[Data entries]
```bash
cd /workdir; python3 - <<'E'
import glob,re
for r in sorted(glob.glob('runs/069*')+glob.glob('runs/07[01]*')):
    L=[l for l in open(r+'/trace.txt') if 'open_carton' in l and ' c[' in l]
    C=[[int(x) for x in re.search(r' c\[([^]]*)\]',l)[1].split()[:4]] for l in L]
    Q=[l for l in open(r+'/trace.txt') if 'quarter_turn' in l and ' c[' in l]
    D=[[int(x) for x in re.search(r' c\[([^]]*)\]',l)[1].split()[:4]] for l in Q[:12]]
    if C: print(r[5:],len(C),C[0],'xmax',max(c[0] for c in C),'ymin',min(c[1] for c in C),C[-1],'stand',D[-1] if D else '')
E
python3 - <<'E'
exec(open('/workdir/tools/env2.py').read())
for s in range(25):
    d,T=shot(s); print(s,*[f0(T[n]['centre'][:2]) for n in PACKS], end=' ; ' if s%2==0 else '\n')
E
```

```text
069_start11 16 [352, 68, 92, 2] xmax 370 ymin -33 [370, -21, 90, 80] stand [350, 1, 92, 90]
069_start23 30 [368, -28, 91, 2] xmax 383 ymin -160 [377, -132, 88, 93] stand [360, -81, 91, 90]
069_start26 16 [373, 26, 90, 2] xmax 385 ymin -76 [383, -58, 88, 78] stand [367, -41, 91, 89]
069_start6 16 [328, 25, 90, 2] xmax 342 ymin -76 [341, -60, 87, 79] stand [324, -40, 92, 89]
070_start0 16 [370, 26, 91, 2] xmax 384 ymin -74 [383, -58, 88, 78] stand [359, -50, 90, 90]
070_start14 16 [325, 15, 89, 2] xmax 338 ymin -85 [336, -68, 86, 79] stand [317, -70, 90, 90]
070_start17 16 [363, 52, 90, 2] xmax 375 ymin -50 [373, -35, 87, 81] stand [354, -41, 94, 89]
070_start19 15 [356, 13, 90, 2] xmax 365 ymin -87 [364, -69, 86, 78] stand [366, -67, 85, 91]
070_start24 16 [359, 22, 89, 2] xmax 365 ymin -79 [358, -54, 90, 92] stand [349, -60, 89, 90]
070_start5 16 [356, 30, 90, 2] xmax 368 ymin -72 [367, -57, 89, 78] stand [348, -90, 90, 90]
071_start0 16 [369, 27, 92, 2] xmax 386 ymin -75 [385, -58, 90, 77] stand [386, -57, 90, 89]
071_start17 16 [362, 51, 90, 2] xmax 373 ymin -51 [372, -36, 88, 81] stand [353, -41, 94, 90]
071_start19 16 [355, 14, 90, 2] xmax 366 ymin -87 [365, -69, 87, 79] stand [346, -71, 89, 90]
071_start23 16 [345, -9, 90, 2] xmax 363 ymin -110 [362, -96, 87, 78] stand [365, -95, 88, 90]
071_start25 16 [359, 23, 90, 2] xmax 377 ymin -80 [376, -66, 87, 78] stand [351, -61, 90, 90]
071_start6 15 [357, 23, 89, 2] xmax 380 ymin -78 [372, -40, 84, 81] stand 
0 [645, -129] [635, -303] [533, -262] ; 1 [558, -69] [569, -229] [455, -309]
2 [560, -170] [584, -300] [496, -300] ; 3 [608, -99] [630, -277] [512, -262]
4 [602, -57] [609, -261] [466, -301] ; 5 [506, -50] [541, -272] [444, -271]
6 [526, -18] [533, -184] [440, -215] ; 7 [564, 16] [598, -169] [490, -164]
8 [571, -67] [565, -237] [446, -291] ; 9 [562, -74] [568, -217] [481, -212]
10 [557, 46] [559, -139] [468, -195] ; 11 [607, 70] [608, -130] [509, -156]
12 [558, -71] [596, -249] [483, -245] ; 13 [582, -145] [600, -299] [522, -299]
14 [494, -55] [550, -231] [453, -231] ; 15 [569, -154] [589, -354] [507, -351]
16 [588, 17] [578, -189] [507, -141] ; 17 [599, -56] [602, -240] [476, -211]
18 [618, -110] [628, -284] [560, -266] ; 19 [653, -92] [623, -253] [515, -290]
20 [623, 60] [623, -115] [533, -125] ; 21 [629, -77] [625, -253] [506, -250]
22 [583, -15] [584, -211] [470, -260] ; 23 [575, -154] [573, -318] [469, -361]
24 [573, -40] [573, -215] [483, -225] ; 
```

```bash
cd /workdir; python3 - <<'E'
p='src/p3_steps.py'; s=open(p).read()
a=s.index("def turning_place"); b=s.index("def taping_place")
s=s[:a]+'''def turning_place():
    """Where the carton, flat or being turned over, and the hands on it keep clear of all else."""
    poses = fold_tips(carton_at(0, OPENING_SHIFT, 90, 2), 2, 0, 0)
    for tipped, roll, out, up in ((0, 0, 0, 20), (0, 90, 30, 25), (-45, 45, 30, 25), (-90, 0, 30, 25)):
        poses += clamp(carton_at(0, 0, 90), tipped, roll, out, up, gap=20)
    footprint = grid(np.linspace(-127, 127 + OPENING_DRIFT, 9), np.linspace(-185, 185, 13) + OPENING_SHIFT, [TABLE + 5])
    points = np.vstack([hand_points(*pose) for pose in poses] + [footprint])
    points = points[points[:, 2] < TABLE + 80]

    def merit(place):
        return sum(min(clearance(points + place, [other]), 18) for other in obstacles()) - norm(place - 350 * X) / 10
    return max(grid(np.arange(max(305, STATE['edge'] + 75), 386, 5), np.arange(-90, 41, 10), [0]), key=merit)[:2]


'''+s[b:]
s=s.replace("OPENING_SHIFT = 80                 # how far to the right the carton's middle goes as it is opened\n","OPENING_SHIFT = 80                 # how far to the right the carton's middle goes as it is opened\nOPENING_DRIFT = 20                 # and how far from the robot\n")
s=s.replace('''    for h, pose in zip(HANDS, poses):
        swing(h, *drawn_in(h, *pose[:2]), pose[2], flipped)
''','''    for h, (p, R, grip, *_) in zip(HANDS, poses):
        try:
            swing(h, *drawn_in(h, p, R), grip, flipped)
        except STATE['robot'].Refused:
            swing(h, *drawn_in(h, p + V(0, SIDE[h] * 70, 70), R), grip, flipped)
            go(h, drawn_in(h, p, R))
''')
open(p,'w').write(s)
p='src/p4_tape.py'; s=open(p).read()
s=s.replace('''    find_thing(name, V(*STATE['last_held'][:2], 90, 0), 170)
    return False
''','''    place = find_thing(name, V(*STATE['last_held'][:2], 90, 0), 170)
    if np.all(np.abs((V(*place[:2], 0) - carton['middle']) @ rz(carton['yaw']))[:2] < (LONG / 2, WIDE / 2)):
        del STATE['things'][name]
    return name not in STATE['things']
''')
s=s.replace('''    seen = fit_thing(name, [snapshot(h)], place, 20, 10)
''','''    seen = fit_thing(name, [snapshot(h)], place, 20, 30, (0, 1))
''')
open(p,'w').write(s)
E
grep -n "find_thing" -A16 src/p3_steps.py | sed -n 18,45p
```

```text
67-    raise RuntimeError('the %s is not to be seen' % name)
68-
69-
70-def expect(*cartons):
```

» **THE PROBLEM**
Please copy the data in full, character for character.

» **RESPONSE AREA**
```bash
cd /workdir; python3 - <<'E'
import glob,re
for r in sorted(glob.glob('runs/069*')+glob.glob('runs/07[01]*')):
    L=[l for l in open(r+'/trace.txt') if 'open_carton' in l and ' c[' in l]
    C=[[int(x) for x in re.search(r' c\[([^]]*)\]',l)[1].split()[:4]] for l in L]
    Q=[l for l in open(r+'/trace.txt') if 'quarter_turn' in l and ' c[' in l]
    D=[[int(x) for x in re.search(r' c\[([^]]*)\]',l)[1].split()[:4]] for l in Q[:12]]
    if C: print(r[5:],len(C),C[0],'xmax',max(c[0] for c in C),'ymin',min(c[1] for c in C),C[-1],'stand',D[-1] if D else '')
E
python3 - <<'E'
exec(open('/workdir/tools/env2.py').read())
for s in range(25):
    d,T=shot(s); print(s,*[f0(T[n]['centre'][:2]) for n in PACKS], end=' ; ' if s%2==0 else '\n')
E
```

```text
069_start11 16 [352, 68, 92, 2] xmax 370 ymin -33 [370, -21, 90, 80] stand [350, 1, 92, 90]
069_start23 30 [368, -28, 91, 2] xmax 383 ymin -160 [377, -132, 88, 93] stand [360, -81, 91, 90]
069_start26 16 [373, 26, 90, 2] xmax 385 ymin -76 [383, -58, 88, 78] stand [367, -41, 91, 89]
069_start6 16 [328, 25, 90, 2] xmax 342 ymin -76 [341, -60, 87, 79] stand [324, -40, 92, 89]
070_start0 16 [370, 26, 91, 2] xmax 384 ymin -74 [383, -58, 88, 78] stand [359, -50, 90, 90]
070_start14 16 [325, 15, 89, 2] xmax 338 ymin -85 [336, -68, 86, 79] stand [317, -70, 90, 90]
070_start17 16 [363, 52, 90, 2] xmax 375 ymin -50 [373, -35, 87, 81] stand [354, -41, 94, 89]
070_start19 15 [356, 13, 90, 2] xmax 365 ymin -87 [364, -69, 86, 78] stand [366, -67, 85, 91]
070_start24 16 [359, 22, 89, 2] xmax 365 ymin -79 [358, -54, 90, 92] stand [349, -60, 89, 90]
070_start5 16 [356, 30, 90, 2] xmax 368 ymin -72 [367, -57, 89, 78] stand [348, -90, 90, 90]
071_start0 16 [369, 27, 92, 2] xmax 386 ymin -75 [385, -58, 90, 77] stand [386, -57, 90, 89]
071_start17 16 [362, 51, 90, 2] xmax 373 ymin -51 [372, -36, 88, 81] stand [353, -41, 94, 90]
071_start19 16 [355, 14, 90, 2] xmax 366 ymin -87 [365, -69, 87, 79] stand [346, -71, 89, 90]
071_start23 16 [345, -9, 90, 2] xmax 363 ymin -110 [362, -96, 87, 78] stand [365, -95, 88, 90]
071_start25 16 [359, 23, 90, 2] xmax 377 ymin -80 [376, -66, 87, 78] stand [351, -61, 90, 90]
071_start6 15 [357, 23, 89, 2] xmax 380 ymin -78 [372, -40, 84, 81] stand 
0 [645, -129] [635, -303] [533, -262] ; 1 [558, -69] [569, -229] [455, -309]
2 [560, -170] [584, -300] [496, -300] ; 3 [608, -99] [630, -277] [512, -262]
4 [602, -57] [609, -261] [466, -301] ; 5 [506, -50] [541, -272] [444, -271]
6 [526, -18] [533, -184] [440, -215] ; 7 [564, 16] [598, -169] [490, -164]
8 [571, -67] [565, -237] [446, -291] ; 9 [562, -74] [568, -217] [481, -212]
10 [557, 46] [559, -139] [468, -195] ; 11 [607, 70] [608, -130] [509, -156]
12 [558, -71] [596, -249] [483, -245] ; 13 [582, -145] [600, -299] [522, -299]
14 [494, -55] [550, -231] [453, -231] ; 15 [569, -154] [589, -354] [507, -351]
16 [588, 17] [578, -189] [507, -141] ; 17 [599, -56] [602, -240] [476, -211]
18 [618, -110] [628, -284] [560, -266] ; 19 [653, -92] [623, -253] [515, -290]
20 [623, 60] [623, -115] [533, -125] ; 21 [629, -77] [625, -253] [506, -250]
22 [583, -15] [584, -211] [470, -260] ; 23 [575, -154] [573, -318] [469, -361]
24 [573, -40] [573, -215] [483, -225] ; 
```

```bash
cd /workdir; python3 - <<'E'
p='src/p3_steps.py'; s=open(p).read()
a=s.index("def turning_place"); b=s.index("def taping_place")
s=s[:a]+'''def turning_place():
    """Where the carton, flat or being turned over, and the hands on it keep clear of all else."""
    poses = fold_tips(carton_at(0, OPENING_SHIFT, 90, 2), 2, 0, 0)
    for tipped, roll, out, up in ((0, 0, 0, 20), (0, 90, 30, 25), (-45, 45, 30, 25), (-90, 0, 30, 25)):
        poses += clamp(carton_at(0, 0, 90), tipped, roll, out, up, gap=20)
    footprint = grid(np.linspace(-127, 127 + OPENING_DRIFT, 9), np.linspace(-185, 185, 13) + OPENING_SHIFT, [TABLE + 5])
    points = np.vstack([hand_points(*pose) for pose in poses] + [footprint])
    points = points[points[:, 2] < TABLE + 80]

    def merit(place):
        return sum(min(clearance(points + place, [other]), 18) for other in obstacles()) - norm(place - 350 * X) / 10
    return max(grid(np.arange(max(305, STATE['edge'] + 75), 386, 5), np.arange(-90, 41, 10), [0]), key=merit)[:2]


'''+s[b:]
s=s.replace("OPENING_SHIFT = 80                 # how far to the right the carton's middle goes as it is opened\n","OPENING_SHIFT = 80                 # how far to the right the carton's middle goes as it is opened\nOPENING_DRIFT = 20                 # and how far from the robot\n")
s=s.replace('''    for h, pose in zip(HANDS, poses):
        swing(h, *drawn_in(h, *pose[:2]), pose[2], flipped)
''','''    for h, (p, R, grip, *_) in zip(HANDS, poses):
        try:
            swing(h, *drawn_in(h, p, R), grip, flipped)
        except STATE['robot'].Refused:
            swing(h, *drawn_in(h, p + V(0, SIDE[h] * 70, 70), R), grip, flipped)
            go(h, drawn_in(h, p, R))
''')
open(p,'w').write(s)
p='src/p4_tape.py'; s=open(p).read()
s=s.replace('''    find_thing(name, V(*STATE['last_held'][:2], 90, 0), 170)
    return False
''','''    place = find_thing(name, V(*STATE['last_held'][:2], 90, 0), 170)
    if np.all(np.abs((V(*place[:2], 0) - carton['middle']) @ rz(carton['yaw']))[:2] < (LONG / 2, WIDE / 2)):
        del STATE['things'][name]
    return name not in STATE['things']
''')
s=s.replace('''    seen = fit_thing(name, [snapshot(h)], place, 20, 10)
''','''    seen = fit_thing(name, [snapshot(h)], place, 20, 30, (0, 1))
''')
open(p,'w').write(s)
E
grep -n "find_thing" -A16 src/p3_steps.py | sed -n 18,45p
```

```text
67-    raise RuntimeError('the %s is not to be seen' % name)
68-
69-
70-def expect(*cartons):
```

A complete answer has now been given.